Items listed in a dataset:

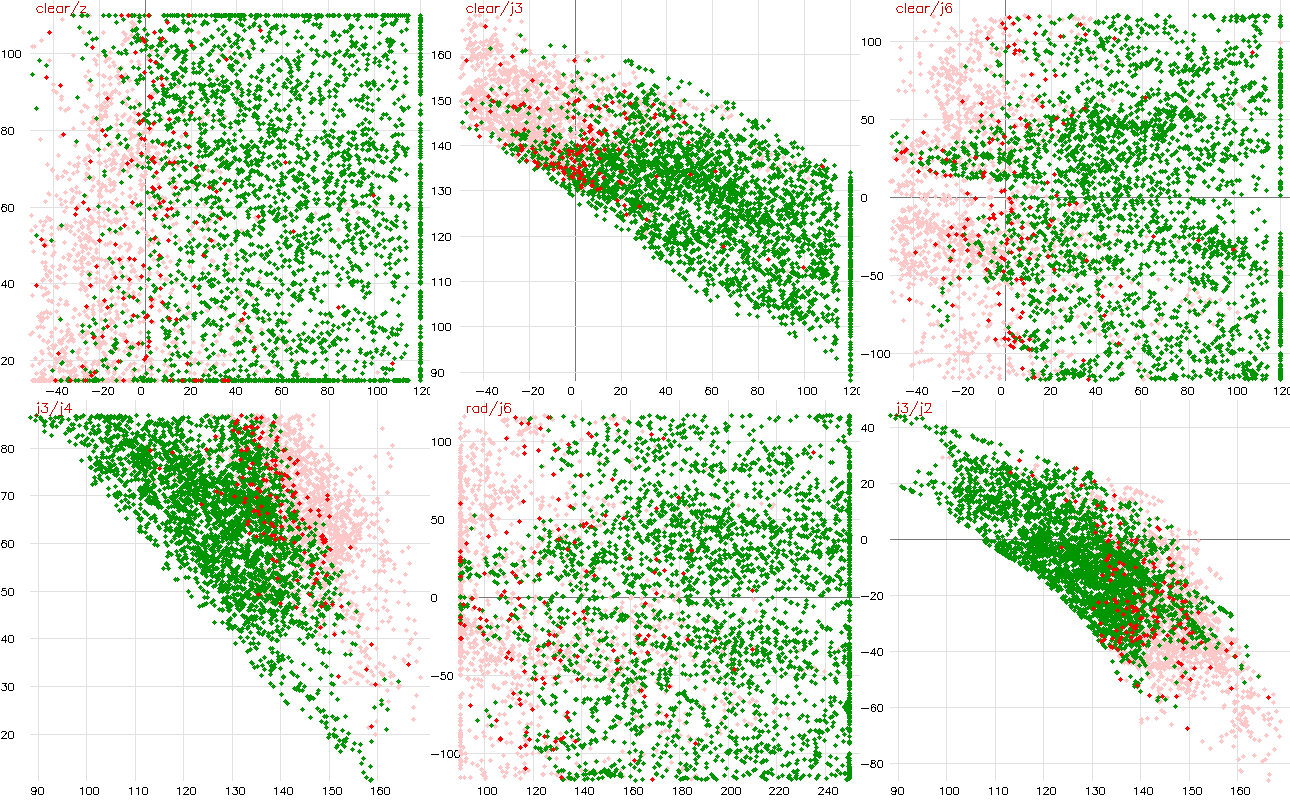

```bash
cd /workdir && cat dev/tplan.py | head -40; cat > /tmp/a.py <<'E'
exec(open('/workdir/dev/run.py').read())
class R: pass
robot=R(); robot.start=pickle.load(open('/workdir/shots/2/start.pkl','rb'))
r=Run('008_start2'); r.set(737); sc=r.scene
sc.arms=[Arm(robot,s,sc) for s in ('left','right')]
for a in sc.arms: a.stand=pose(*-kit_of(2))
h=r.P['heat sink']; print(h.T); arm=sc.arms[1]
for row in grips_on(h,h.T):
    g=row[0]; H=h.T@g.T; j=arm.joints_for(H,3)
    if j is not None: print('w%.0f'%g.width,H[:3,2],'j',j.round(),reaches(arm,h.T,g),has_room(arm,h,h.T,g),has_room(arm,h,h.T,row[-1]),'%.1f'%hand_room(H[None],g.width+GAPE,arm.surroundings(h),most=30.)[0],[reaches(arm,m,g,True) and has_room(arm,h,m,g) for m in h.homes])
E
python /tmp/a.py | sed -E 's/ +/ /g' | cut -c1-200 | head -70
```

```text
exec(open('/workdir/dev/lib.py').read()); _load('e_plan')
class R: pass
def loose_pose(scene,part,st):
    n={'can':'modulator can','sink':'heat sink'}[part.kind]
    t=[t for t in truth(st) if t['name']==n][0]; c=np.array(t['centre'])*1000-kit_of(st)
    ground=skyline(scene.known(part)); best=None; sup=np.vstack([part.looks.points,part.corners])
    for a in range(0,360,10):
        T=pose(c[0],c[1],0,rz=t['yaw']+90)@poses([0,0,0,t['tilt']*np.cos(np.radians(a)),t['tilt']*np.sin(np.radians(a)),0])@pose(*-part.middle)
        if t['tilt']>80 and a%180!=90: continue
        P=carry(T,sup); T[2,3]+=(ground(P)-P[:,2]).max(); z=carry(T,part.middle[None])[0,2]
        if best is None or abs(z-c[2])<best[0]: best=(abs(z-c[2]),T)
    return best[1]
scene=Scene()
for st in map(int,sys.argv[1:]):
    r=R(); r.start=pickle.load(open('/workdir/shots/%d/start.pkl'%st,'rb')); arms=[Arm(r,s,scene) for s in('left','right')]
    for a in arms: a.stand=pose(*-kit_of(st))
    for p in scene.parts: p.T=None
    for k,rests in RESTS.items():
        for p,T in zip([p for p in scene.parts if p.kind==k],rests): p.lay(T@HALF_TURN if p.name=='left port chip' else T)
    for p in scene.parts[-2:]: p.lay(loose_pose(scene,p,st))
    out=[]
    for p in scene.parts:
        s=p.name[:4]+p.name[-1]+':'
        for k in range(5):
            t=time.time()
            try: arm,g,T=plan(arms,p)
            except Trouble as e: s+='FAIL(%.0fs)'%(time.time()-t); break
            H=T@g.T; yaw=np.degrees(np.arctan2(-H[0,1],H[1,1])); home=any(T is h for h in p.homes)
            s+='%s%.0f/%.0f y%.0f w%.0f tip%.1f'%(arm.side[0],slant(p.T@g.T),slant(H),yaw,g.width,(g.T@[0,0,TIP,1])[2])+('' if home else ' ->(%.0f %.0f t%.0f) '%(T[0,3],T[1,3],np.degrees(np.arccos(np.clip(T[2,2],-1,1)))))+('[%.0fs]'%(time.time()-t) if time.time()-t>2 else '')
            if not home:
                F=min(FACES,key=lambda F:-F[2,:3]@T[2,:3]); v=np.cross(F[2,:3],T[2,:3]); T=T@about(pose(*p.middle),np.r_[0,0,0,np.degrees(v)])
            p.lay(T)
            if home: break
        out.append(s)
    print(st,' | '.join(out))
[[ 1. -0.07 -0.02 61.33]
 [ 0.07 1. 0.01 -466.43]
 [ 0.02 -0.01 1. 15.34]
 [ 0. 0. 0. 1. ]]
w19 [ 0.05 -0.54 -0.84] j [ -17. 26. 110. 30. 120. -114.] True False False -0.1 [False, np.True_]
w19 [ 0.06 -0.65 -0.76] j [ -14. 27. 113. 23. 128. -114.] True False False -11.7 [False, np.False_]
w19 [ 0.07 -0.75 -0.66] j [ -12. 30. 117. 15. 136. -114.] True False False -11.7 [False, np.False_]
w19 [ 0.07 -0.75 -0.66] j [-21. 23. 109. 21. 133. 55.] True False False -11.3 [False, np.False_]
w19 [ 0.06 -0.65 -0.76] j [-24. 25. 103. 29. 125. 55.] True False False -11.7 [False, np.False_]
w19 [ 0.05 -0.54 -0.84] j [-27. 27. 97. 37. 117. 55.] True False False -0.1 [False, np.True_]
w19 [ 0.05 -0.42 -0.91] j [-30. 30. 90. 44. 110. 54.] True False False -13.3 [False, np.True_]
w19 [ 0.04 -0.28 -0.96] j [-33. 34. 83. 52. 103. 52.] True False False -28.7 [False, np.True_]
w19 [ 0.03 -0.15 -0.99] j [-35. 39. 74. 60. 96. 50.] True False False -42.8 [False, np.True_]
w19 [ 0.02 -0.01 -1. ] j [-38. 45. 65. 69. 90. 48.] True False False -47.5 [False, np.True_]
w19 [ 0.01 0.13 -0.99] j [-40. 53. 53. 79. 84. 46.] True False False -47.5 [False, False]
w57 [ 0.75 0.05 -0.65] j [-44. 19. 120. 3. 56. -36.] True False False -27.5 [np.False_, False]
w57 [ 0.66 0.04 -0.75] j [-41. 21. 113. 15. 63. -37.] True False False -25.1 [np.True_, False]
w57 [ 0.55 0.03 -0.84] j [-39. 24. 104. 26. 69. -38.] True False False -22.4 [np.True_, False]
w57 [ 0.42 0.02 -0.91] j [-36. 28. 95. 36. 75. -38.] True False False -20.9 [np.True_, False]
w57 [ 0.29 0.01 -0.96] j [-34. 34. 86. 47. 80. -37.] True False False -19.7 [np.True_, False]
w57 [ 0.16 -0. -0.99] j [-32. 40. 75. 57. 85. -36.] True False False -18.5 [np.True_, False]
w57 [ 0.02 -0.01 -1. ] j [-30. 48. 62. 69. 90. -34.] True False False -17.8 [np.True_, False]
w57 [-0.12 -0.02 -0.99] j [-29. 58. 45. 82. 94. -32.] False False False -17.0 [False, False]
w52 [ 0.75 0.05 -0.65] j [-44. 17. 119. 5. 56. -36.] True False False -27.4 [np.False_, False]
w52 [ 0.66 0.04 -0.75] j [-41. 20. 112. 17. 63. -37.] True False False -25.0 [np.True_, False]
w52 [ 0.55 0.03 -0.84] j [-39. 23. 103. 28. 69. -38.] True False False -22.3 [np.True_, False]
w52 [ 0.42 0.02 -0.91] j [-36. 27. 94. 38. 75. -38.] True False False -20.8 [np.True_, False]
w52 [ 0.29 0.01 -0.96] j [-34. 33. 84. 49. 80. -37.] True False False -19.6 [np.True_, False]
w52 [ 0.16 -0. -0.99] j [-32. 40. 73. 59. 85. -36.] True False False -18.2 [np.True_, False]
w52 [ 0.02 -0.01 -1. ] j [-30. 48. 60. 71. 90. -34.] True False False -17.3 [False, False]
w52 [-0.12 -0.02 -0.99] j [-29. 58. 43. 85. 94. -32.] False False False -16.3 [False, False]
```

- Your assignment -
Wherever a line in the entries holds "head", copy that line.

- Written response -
cd /workdir && cat dev/tplan.py | head -40; cat > /tmp/a.py <<'E'
python /tmp/a.py | sed -E 's/ +/ /g' | cut -c1-200 | head -70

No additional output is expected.